Oersted returned to Denmark in 1804, preceded by his reputation as an uncritical enthusiast. He had hoped for a professorship in physics but was disappointed by the failure of the warden of the University of Copenhagen to nominate him. He turned, instead, to public lectures, which became so popular that he finally gained an extraordinary professorship in 1806. He then began his own scientific work in earnest. A series of sober publications, among which was an excellent paper on acoustical figures (1810), gradually erased his earlier reputation. He began a steady advance in the academic hierarchy and in reputation. In 1824 he founded the Society for the Promotion of Natural Science and in 1829 became the director of the Polytechnic Institute in Copenhagen, a position that he held until his death. Oersted was a superb teacher and, almost single-handed, raised the level of Danish science to that of the major countries of Europe. He was also an ardent popularizer of science, writing articles and reviews for popular journals. Some of these writings, collected and published as The Soul in Nature, reveal his deepest philosophical and scientific beliefs.
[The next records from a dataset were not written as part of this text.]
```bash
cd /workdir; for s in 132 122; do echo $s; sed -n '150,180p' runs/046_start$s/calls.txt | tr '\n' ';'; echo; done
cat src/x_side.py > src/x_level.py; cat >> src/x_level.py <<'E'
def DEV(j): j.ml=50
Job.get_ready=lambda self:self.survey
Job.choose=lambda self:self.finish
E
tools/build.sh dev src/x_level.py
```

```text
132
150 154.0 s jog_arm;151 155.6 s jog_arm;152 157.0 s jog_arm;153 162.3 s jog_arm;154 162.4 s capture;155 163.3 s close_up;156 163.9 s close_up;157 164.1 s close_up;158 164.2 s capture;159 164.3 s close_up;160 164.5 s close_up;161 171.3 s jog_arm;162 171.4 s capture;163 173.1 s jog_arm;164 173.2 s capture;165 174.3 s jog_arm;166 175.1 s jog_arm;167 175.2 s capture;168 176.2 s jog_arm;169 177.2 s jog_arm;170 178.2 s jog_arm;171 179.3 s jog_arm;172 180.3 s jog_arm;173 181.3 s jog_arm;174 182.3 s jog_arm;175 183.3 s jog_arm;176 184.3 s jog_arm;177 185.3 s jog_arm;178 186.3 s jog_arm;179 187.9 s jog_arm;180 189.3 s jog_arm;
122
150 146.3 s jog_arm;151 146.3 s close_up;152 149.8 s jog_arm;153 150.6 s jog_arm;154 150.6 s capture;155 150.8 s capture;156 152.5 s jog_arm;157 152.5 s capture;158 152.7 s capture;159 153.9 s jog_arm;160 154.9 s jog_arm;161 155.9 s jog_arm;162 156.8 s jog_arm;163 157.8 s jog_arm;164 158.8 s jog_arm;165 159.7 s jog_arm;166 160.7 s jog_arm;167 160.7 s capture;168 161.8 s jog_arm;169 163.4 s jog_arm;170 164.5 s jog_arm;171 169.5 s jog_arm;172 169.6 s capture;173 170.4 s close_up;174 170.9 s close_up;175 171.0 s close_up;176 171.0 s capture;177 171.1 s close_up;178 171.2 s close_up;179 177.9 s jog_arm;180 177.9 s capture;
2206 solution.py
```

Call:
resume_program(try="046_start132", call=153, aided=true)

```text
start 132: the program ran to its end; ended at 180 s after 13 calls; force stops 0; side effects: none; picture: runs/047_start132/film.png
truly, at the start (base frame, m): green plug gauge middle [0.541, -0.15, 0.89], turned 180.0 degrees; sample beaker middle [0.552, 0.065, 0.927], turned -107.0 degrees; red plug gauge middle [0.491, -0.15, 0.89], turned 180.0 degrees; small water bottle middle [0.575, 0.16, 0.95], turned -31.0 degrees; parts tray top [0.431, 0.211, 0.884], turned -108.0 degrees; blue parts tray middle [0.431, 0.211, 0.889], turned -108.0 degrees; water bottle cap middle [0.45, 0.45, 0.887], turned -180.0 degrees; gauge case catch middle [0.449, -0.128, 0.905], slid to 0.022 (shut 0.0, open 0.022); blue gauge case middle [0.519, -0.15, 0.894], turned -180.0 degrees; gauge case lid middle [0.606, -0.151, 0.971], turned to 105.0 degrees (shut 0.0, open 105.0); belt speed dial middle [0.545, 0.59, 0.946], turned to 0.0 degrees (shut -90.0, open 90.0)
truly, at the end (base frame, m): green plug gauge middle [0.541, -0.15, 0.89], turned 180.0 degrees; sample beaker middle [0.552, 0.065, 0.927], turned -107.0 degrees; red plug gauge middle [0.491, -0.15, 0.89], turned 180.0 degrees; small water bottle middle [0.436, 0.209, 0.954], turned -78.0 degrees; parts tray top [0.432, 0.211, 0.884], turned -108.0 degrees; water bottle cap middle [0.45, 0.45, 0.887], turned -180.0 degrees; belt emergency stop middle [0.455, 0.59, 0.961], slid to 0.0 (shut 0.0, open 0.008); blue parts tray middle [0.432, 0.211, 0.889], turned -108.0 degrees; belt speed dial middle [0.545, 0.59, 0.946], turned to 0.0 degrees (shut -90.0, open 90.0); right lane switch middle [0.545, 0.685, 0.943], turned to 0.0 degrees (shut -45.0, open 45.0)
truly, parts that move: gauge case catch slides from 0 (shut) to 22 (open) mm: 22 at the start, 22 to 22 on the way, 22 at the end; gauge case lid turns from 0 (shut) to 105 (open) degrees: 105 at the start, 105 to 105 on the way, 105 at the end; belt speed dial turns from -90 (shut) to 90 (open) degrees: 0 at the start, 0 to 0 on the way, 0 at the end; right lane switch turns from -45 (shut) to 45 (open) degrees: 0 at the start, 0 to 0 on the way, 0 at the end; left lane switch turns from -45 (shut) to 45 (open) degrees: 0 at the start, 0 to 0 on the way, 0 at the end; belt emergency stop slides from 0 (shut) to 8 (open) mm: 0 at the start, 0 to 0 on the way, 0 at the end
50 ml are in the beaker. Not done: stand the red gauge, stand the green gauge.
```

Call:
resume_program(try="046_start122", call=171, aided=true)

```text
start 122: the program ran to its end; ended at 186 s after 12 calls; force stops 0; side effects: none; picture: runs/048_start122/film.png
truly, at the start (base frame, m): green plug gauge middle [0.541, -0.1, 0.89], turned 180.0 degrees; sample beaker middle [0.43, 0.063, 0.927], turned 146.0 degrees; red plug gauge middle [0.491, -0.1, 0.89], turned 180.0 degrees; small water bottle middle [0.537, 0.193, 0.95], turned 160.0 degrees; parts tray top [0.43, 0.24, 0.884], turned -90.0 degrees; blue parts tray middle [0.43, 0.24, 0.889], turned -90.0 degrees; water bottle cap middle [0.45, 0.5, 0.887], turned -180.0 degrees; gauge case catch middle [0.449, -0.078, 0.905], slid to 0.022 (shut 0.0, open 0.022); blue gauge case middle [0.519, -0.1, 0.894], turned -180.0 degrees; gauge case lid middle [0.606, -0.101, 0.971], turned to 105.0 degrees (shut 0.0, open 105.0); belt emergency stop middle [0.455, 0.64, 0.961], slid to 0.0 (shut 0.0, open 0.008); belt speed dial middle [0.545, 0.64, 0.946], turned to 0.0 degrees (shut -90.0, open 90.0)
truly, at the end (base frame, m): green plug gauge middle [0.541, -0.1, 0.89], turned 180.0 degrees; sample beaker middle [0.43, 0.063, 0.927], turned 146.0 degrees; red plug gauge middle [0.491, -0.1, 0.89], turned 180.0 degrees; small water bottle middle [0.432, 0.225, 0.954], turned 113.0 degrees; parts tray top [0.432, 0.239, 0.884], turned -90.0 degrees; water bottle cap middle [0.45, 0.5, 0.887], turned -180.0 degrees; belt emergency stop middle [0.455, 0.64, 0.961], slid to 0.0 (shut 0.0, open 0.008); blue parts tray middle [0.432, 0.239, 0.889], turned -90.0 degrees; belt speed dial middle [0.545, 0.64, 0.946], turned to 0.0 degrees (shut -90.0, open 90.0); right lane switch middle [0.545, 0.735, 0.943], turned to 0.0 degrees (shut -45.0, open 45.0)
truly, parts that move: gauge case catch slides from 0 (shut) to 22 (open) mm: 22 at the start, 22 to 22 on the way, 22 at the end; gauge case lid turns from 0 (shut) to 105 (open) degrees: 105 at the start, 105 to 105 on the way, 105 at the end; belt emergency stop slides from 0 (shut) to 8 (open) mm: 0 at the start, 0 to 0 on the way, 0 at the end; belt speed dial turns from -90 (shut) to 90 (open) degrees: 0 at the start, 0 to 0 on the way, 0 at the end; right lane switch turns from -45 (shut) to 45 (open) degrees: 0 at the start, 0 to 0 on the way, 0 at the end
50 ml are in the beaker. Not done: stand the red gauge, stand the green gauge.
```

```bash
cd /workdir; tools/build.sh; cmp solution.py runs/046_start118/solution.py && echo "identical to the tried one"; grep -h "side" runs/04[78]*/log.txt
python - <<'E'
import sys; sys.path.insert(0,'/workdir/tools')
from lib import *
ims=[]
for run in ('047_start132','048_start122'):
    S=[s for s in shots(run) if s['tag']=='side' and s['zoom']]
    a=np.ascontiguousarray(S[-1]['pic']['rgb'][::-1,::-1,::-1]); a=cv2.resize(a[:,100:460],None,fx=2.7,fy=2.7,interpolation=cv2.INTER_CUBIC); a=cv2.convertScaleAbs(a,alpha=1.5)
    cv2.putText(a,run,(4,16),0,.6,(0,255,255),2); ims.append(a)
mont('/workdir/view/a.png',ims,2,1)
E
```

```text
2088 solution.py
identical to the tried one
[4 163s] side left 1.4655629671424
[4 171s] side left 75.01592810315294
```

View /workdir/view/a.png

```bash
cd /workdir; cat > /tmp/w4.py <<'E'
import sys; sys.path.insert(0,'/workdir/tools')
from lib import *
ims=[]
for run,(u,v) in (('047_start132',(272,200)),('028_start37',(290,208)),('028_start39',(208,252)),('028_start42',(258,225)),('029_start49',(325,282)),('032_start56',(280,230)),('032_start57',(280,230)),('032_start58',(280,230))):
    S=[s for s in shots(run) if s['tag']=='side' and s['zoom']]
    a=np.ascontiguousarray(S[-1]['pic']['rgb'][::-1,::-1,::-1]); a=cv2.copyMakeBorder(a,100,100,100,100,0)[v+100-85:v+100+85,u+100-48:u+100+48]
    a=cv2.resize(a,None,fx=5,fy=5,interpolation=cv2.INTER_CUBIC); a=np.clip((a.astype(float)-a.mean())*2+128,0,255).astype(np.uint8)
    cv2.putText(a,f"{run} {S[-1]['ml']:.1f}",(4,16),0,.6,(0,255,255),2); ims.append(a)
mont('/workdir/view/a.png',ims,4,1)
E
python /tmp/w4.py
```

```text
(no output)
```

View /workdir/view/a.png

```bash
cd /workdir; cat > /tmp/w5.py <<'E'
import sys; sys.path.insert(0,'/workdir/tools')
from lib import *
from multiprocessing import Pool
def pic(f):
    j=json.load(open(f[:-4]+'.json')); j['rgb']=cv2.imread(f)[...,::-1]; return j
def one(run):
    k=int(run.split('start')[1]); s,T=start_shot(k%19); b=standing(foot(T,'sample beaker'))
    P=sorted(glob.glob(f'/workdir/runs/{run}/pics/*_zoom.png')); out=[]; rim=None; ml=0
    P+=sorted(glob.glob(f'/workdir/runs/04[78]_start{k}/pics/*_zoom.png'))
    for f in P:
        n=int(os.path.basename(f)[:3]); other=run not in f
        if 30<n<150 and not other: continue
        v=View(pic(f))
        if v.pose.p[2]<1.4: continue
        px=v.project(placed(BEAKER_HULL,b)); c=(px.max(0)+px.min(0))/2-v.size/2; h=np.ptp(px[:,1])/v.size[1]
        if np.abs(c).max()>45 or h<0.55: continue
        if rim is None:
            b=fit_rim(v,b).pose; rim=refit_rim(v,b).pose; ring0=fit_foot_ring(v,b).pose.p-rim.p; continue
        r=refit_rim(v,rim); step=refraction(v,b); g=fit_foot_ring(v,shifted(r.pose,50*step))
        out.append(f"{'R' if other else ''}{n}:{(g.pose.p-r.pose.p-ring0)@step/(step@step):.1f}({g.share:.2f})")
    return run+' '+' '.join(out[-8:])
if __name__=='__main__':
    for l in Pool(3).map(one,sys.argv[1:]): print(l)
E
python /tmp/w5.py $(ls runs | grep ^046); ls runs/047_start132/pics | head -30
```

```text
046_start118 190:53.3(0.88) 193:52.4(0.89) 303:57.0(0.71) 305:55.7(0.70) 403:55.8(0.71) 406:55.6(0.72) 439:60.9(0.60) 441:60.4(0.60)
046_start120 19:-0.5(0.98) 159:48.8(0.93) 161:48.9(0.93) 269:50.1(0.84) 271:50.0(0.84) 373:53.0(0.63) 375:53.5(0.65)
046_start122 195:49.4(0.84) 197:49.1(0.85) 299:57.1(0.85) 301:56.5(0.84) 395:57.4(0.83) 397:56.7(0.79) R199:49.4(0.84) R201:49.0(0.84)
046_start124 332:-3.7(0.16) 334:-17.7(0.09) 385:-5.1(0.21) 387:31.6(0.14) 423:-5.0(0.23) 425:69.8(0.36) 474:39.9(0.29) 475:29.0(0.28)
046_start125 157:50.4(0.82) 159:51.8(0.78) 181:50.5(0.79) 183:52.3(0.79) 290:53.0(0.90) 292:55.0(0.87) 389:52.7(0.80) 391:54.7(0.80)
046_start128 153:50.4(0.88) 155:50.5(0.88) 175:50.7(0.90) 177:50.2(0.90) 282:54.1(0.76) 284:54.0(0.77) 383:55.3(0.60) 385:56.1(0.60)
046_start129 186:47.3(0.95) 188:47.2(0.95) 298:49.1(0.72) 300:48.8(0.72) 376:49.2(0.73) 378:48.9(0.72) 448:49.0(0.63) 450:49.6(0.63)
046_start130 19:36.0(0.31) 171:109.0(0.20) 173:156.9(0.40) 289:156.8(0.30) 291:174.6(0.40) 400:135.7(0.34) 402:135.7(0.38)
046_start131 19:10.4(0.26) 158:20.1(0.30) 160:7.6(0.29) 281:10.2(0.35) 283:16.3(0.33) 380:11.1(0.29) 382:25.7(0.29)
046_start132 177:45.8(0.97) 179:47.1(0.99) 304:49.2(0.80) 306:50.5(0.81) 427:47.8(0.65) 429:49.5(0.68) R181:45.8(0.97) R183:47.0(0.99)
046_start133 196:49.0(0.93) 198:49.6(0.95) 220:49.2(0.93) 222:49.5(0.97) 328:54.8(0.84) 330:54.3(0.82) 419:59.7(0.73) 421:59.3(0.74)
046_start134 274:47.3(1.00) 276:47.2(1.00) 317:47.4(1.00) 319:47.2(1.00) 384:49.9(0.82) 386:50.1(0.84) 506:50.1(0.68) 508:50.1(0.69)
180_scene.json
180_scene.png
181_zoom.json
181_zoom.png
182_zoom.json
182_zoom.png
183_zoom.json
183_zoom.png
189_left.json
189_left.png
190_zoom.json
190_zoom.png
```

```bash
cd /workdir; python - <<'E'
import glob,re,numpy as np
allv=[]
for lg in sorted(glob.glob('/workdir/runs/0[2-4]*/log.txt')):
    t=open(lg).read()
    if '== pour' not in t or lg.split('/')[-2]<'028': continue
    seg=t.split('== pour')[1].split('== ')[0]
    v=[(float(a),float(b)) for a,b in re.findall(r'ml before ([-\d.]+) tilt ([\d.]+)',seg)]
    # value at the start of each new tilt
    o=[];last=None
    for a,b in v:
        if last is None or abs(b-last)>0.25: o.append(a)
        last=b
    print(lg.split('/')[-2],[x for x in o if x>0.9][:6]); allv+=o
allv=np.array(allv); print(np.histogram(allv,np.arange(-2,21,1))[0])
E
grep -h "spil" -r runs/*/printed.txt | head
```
There is a unity in Oersted’s scientific work that is rarely found in the results of someone whose researches ranged from the forces of chemical affinity, electromagnetism, and the compressibility of fluids and gases to the new phenomenon of diamagnetism. This unity was drawn from Oersted’s philosophy, inspired by his reading of Kant. Most Kantian scholars today would insist that Oersted totally misread Kant and came to conclusions to which Kant would have objected. That charge is probably correct; but what is important is that Oersted, and a number of other philosophers and scientists of the time, misread Kant in the same way. Basically, what Oersted thought Kant was saying was that science was not merely the dis-covery of Nature; that is, the scientist did not just record empirical facts and sum them up in mathematical formulas. Rather, the human mind imposed patterns upon perceptions; and the patterns were scientific laws. That those patterns were not arbitrary was guaranteed by the existence of Reason. Human reason corresponded to the Divine Reason, for man was made in the image of God. And, inasmuch as God had created Nature, it too shared in the Divine Reason. Thus human reason, unaided, could construct the laws of nature by virtue of its congruence with the Divine Reason. “Was der Geist versprecht, leistet die Natur” is a misquotation from Schiller’s Columbus—“Mit dem Genius steht die Natur in ewigem Bunde, Was der Eine Verspricht, leistet die andre gewiss”—that Oersted used more than once in The Soul in Nature. It represents the basic position of Naturphilosophie.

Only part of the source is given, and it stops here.